Goldplat, another UK-based gold mining firm, last year applied for a renewal of its exploration permit amid a dispute over the government’s award of a gold prospecting licence to Chinese firm Bao Gold Hill (Kenya) Ltd in an area claimed by the UK firm.
Goldplat said it had the right to prospect for the precious metal in Block 91B covering 63.7 sq km, part of which was handed to Bao in August 2018.
According to the US Agency for International Development, foreigners seeking to set up businesses in East Africa face a number of restrictions, that can dampen their appetite for investing.
Some EAC member states have adopted restrictive investment policies that have forced some foreign firms to review their operations.

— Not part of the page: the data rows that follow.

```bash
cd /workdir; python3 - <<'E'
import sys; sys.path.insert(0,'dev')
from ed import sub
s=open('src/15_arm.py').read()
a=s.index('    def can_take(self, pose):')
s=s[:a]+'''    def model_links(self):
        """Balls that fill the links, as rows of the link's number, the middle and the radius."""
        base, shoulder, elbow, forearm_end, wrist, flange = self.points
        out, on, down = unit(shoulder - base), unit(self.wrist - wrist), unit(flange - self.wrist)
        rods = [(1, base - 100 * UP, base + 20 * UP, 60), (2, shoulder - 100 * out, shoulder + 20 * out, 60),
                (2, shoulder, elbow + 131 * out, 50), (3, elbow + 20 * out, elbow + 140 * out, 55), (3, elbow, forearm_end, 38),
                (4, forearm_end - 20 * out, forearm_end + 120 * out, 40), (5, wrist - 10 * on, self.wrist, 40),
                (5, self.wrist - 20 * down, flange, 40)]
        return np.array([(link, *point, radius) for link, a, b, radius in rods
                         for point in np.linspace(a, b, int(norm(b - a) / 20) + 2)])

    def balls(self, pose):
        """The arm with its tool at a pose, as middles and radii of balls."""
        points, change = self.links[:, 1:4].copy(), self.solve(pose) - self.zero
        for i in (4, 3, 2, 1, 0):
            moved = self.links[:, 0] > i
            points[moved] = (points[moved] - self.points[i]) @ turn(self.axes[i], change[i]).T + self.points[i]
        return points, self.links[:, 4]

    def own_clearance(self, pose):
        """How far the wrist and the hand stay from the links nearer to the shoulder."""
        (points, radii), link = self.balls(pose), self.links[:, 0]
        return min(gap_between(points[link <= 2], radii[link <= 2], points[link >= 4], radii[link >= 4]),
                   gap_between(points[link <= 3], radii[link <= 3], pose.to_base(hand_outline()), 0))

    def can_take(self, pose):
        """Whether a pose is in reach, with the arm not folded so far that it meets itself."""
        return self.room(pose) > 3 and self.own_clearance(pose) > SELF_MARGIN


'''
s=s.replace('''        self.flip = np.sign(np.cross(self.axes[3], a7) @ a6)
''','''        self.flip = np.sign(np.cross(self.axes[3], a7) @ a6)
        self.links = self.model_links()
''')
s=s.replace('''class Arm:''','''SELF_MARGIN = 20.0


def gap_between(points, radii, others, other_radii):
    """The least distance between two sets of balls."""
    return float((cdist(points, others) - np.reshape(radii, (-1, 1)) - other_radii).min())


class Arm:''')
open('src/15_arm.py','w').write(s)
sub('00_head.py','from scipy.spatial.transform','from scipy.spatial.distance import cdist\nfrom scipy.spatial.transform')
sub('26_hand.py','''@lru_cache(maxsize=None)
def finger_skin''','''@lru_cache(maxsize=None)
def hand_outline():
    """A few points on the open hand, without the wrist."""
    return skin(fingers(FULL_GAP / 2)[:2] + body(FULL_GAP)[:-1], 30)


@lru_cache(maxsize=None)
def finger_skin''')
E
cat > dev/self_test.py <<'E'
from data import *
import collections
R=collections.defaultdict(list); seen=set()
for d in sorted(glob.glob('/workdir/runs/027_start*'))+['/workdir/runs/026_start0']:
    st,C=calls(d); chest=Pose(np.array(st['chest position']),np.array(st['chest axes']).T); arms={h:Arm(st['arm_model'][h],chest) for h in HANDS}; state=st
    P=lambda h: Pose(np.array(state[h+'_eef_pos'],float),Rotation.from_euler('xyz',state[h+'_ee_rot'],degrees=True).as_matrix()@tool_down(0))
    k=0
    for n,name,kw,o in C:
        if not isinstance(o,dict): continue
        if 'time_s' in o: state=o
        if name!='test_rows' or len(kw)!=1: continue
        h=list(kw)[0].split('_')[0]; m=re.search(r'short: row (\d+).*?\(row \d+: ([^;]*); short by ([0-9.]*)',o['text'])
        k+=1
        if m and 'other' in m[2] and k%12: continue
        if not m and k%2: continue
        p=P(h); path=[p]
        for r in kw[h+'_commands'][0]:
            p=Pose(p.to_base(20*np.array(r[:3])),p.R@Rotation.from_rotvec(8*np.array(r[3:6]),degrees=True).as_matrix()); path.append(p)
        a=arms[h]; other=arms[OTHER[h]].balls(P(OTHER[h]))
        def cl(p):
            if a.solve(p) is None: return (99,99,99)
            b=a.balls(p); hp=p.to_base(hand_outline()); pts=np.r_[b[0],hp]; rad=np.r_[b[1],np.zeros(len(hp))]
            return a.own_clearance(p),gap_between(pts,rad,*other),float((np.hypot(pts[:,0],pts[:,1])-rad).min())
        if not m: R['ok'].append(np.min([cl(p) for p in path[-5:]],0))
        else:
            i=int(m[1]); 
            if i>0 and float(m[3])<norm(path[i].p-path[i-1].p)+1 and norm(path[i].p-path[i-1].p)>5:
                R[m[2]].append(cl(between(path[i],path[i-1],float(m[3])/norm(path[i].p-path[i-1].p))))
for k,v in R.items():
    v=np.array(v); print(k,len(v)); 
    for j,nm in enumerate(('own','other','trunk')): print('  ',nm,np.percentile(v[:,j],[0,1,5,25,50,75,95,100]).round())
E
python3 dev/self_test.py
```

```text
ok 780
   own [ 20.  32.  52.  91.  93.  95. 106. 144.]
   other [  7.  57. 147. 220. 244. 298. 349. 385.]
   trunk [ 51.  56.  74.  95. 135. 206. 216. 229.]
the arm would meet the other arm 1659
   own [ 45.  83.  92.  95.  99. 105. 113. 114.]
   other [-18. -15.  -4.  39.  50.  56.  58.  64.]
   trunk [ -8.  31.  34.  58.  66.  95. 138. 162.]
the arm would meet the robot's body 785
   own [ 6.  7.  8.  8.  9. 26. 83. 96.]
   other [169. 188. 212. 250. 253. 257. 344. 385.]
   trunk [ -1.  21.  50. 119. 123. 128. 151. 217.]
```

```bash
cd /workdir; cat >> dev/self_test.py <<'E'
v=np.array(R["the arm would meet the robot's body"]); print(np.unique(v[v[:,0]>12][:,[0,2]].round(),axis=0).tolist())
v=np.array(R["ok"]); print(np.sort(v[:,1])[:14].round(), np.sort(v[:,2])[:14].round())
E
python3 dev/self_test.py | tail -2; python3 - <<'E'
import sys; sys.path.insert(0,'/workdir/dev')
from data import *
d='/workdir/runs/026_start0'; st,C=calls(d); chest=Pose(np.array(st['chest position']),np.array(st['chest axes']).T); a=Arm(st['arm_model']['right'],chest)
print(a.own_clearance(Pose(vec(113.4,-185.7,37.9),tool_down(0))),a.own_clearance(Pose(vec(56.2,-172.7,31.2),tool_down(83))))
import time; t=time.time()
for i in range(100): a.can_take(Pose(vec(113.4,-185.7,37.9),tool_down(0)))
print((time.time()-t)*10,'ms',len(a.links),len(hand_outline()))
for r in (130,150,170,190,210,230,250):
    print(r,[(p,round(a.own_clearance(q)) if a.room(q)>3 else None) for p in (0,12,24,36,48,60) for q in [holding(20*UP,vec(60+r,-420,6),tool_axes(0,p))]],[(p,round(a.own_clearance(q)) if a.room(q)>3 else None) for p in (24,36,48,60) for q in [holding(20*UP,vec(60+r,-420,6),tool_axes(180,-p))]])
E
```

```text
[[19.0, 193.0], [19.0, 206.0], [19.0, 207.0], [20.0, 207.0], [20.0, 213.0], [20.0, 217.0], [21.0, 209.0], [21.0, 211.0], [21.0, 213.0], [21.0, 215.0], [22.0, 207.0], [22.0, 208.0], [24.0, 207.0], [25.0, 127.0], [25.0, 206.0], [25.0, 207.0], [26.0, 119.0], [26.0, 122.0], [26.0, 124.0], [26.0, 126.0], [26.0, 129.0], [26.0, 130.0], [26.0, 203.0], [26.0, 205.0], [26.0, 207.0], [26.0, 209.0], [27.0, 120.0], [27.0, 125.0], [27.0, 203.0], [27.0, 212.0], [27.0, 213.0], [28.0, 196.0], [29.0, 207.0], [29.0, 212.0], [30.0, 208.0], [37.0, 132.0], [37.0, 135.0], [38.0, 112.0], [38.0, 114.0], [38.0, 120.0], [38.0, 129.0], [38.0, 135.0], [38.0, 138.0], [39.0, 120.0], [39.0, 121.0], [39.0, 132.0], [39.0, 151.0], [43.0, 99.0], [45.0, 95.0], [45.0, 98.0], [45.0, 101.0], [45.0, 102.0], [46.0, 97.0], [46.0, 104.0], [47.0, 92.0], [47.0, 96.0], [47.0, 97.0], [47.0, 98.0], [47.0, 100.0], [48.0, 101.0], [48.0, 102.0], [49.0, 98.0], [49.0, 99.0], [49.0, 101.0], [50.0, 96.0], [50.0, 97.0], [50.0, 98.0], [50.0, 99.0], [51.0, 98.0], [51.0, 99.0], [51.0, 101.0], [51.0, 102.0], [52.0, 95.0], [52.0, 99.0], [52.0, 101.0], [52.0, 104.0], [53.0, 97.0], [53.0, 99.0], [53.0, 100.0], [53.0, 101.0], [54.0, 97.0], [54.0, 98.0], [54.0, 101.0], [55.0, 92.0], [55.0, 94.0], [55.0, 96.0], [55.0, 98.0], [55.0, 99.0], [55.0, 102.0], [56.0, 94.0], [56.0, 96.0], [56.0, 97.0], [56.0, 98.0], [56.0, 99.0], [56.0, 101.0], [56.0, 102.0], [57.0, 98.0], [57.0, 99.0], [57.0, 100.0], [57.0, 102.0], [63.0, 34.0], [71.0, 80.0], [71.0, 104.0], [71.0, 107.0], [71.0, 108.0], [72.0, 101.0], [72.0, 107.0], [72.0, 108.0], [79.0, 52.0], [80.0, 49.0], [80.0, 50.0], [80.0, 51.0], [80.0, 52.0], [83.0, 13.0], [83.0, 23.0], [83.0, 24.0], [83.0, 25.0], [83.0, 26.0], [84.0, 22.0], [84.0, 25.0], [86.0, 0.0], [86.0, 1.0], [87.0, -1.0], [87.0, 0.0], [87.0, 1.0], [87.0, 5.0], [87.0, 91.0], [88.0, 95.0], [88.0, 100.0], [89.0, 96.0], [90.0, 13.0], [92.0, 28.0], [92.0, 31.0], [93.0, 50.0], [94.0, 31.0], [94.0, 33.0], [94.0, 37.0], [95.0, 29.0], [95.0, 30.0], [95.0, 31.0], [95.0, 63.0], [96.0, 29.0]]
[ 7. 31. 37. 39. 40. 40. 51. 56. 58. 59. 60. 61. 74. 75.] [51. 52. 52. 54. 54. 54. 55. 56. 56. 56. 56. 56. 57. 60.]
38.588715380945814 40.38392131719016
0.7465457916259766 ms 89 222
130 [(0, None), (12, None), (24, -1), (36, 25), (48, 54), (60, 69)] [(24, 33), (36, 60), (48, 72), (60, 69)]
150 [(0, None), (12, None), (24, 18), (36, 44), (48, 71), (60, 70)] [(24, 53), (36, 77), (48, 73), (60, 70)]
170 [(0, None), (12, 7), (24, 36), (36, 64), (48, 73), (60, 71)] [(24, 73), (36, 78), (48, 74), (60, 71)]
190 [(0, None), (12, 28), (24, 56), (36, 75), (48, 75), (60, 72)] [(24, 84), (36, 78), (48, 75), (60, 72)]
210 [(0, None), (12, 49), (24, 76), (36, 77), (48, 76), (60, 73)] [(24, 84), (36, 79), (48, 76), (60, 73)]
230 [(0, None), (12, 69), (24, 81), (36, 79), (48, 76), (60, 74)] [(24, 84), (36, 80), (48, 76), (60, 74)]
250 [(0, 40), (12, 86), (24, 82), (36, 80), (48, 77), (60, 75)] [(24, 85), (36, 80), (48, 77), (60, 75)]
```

In 2017, Australian mining company, OreCorp, announced plans to review its operations in Tanzanian after the country reviewed its laws to enable the government to renegotiate all mining contracts.
Tanzania discourages foreign investment in selected aspects of telecoms, mining, shipping, fishing and civil aviation by imposing investment ceilings and difficult licensing requirements.
Foreign firms seeking to invest in Tanzania’s mining sector must be ready to cede a 30 per cent shareholding to the Tanzanian citizens.
Tanzania’s Electronic and Postal Communications (Licensing) Regulations also provides for 51 per cent local ownership for foreigners seeking a content services licence for free-to-air broadcasting.
In the insurance sector, all insurers are required to set aside a 30 per cent stake for Tanzania citizens.
“Tanzania’s requirement for locals to hold at least 30 per cent of controlling interest in insurance companies may slow down or repel foreign investments,” says USAid in its Investment Climate Assessment Report for Tanzania for the year 2018.
According to consultancy firm PricewaterhouseCoopers, regulatory policy changes have had a mixed impact on the business climate and on investor confidence.
Kenya’s Investment Authority (KenInvest) says that regulatory reforms are key to removing the barriers to investment and continuous improvement of the business environment is important for countries seeking to benefit from increased trade and investment.
Concerns by private investors in Tanzania include delays in value added tax and other tax refunds, delayed payments to contractors and suppliers and proliferation of regulatory authorities, licences, taxes and charges.
“There are downside risks to economic growth in the short term stemming from slow budget implementation, a challenging business environment, and private sector concerns about authorities’ enforcement of rules,” said PwC.
In South Sudan all businesses established by expatriates must be 31 per cent owned by locals.
According to PwC, investors are finding it difficult to operate in Uganda due to the time and cost of accessing electricity, difficulties in obtaining construction permits, the relatively lengthy procedures needed to start a business compared to other countries and challenges of trading across borders with regards to the cost of importation.
Uganda, however, allows for 100 per cent foreign-owned businesses, and foreign businesses are allowed to partner with Ugandans without restrictions.
Foreign investors also have the right to establish and directly own businesses in any sector except crop and animal production.
In Rwanda, the government has been more lenient to foreign investors by abolishing statutory limits on foreign ownership or control of local firms and avoiding any plan that discriminates against foreign investors.
Local and foreign investors have the right to own and establish business enterprises in the country.
Foreign nationals are allowed to own shares in locally incorporated companies and foreign investors can acquire real estate, though there is a general limit on land ownership.
In Kenya, the telecommunications sector regulator requires that foreign firms that invest in the sector reserves 20 per cent shareholding for Kenyans within three years of receiving the licence while the new Mining Act (2016) restricts foreign participation in the mining sector.
The Act reserves the acquisition of mineral rights to Kenyan companies and provides for 60 per cent Kenyan ownership of mineral dealerships and artisanal mining firms.